Takeaway: No kitty left behind at SparkLife.
The Piglet v. Bunny Bracket
Rundown: No one could have seen this battle royale coming. It was the first bracket where we pitted two different things against each other. From the get-go, it appeared the bunny wunny wabbits would have it. And they did. Somewhere in the Hundred Acre Wood, Piglet wept bitterly but vowed to compete again another day.

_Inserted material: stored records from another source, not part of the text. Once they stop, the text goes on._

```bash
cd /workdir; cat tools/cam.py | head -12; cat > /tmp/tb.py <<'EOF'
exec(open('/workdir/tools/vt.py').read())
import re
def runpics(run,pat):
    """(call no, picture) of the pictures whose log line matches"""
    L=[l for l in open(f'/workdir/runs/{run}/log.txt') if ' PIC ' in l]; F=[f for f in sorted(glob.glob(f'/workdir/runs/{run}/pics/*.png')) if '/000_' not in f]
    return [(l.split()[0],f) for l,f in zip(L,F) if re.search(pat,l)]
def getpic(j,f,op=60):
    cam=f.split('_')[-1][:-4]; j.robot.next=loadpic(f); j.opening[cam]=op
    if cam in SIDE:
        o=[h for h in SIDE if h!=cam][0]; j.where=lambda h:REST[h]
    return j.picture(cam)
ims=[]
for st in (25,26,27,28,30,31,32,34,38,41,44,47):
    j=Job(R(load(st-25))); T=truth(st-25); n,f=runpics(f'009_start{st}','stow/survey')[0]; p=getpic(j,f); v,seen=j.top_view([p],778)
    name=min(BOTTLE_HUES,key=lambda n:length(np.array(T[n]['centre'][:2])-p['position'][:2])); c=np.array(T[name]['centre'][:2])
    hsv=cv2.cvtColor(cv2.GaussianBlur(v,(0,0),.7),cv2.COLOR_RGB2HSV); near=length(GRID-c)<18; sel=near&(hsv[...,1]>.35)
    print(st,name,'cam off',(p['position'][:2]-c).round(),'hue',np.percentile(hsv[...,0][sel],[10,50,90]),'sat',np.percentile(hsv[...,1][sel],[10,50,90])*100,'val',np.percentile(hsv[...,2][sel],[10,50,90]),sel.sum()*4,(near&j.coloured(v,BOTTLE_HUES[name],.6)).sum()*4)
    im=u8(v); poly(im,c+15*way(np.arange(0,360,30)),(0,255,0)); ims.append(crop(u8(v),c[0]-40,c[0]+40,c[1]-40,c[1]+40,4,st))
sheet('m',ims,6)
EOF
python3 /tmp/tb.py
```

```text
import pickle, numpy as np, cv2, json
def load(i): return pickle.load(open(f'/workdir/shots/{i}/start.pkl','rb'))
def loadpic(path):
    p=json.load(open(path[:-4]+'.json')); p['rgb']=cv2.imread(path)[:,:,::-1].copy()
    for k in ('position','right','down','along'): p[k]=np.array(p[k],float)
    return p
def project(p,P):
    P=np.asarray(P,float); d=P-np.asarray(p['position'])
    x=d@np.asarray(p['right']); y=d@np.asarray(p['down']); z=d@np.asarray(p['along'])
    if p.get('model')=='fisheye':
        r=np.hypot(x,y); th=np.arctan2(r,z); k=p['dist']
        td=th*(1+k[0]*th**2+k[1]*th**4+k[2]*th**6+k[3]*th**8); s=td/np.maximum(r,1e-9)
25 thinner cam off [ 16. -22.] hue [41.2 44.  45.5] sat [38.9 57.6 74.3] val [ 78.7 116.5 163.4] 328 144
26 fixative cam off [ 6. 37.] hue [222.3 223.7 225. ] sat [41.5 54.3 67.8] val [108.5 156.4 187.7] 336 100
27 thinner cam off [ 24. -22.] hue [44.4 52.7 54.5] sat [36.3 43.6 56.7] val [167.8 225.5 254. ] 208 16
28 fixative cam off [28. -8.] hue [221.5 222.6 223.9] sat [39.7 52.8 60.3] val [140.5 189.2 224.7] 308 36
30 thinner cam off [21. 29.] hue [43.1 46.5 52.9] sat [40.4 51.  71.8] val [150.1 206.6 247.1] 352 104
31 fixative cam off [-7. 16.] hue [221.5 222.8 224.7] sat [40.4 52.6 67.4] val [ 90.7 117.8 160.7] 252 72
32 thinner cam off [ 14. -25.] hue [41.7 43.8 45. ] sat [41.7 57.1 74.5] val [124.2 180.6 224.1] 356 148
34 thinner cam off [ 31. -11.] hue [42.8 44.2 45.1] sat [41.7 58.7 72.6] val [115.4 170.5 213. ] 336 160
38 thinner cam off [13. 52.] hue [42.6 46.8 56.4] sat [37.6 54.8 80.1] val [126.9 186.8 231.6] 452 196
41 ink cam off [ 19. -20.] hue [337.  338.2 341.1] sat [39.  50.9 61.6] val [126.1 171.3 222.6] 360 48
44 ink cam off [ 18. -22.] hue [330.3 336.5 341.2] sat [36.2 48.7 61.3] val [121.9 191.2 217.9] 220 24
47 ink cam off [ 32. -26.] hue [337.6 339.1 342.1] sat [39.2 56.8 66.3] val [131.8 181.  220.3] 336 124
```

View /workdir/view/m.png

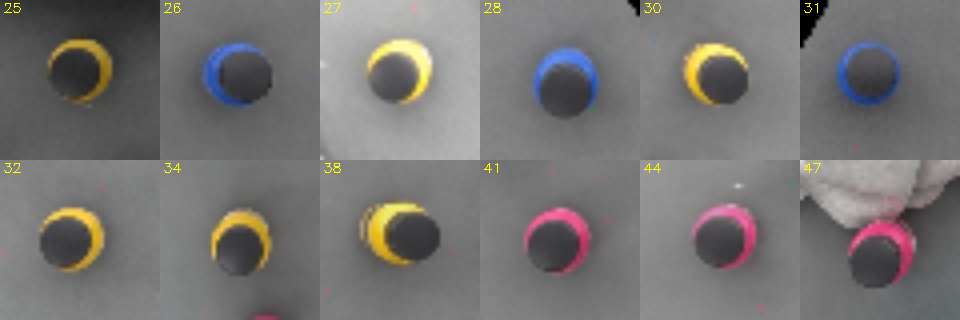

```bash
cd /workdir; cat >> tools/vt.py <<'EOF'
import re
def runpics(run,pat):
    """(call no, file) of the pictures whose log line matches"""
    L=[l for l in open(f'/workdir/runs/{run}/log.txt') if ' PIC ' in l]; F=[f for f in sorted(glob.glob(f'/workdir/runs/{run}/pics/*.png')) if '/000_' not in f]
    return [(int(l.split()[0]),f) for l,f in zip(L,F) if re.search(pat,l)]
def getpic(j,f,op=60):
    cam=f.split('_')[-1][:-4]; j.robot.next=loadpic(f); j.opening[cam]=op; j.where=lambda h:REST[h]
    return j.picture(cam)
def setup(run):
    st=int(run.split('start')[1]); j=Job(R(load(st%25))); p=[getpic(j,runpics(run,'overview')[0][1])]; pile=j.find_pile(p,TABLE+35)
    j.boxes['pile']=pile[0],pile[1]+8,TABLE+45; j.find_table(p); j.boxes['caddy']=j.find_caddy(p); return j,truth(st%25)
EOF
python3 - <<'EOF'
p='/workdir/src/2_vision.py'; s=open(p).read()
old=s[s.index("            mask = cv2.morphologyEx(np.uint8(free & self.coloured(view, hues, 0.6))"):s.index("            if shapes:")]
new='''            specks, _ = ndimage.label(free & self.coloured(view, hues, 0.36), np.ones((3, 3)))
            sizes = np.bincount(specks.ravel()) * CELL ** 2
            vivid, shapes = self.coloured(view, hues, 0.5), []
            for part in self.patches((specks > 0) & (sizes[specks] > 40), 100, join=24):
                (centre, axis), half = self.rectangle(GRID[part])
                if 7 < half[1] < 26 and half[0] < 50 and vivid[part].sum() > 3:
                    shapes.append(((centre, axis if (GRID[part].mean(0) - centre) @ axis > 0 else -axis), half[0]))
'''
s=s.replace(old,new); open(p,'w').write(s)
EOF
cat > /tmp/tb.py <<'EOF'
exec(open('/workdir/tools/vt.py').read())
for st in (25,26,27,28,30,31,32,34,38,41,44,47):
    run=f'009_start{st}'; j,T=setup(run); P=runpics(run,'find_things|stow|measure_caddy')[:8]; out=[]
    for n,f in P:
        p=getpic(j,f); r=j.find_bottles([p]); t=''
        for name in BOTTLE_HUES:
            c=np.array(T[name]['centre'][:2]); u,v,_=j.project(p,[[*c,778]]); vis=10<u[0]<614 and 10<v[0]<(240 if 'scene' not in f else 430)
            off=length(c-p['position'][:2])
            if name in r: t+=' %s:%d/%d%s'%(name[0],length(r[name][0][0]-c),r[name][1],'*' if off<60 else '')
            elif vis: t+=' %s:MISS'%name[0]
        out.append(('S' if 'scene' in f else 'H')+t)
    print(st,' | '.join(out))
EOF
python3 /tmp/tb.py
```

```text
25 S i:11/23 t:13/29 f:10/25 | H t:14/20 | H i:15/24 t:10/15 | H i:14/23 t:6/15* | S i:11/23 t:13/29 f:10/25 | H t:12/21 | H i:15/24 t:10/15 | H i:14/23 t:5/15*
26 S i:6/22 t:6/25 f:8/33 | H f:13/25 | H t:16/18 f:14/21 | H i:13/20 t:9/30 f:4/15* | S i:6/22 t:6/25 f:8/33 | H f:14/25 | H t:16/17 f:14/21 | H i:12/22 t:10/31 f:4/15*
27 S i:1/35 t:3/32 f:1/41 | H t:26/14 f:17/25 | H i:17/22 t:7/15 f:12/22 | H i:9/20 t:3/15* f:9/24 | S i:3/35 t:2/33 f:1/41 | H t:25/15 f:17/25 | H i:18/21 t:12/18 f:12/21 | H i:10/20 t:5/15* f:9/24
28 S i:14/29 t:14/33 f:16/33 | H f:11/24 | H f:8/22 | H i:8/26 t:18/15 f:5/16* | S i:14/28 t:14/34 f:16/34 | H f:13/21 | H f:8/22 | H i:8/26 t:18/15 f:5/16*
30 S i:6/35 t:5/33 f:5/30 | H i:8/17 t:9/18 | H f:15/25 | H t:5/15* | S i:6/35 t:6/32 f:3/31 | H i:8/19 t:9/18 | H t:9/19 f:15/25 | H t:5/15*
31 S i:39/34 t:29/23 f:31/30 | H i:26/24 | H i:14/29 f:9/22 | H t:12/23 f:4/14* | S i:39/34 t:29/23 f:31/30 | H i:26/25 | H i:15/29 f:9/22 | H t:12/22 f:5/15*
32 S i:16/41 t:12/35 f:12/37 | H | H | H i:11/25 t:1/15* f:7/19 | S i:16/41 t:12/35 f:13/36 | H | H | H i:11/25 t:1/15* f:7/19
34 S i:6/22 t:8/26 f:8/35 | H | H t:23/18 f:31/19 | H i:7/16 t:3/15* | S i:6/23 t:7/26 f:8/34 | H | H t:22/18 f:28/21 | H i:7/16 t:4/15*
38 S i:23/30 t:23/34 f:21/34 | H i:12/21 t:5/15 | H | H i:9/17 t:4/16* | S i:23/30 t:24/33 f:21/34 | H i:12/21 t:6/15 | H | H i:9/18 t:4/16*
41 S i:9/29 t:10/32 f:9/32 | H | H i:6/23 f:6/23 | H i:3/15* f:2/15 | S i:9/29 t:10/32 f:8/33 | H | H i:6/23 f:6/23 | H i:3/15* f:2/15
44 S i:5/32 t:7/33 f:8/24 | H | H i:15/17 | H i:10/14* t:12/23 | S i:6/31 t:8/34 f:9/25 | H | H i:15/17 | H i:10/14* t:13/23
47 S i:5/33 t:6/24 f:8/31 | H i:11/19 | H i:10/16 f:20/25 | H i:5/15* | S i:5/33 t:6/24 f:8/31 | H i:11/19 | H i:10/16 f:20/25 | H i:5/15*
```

Takeaway: You haaaaaate piglets and love bunnies. JK. JK. Don't have an aneurysm. We know this one really tore you up inside. The takeaway is that Sparklers are animal lovers.
The Board Game Bracket
Rundown: In a moment of meta-consciousness, we thought, "Hey, why not do a game of games?!" Choosing only 16 board games to compete was difficult, but not as difficult as the choices you had to make. Despite the serious heat Monopoly was getting in the comments, the classic game made it to the finals, where it lost against one of the bracket's newest competitors, Apples to Apples.
Takeaway: Word games are more fun than math games.
The Halloween Candy Bracket
Rundown: With Halloween around the corner, this bracket was a no-brainer. We knew the real question would be chocolatey or fruity, and the Sparklocracy spoke loud and clear on that matter. Admittedly, your votes surprised us. Three Musketeers over Butterfinger? M&Ms over Snickers? Really? But you call the shots, and M&Ms won the bracket.
Takeaway: Give the Sparklers chocolate and no one gets hurt.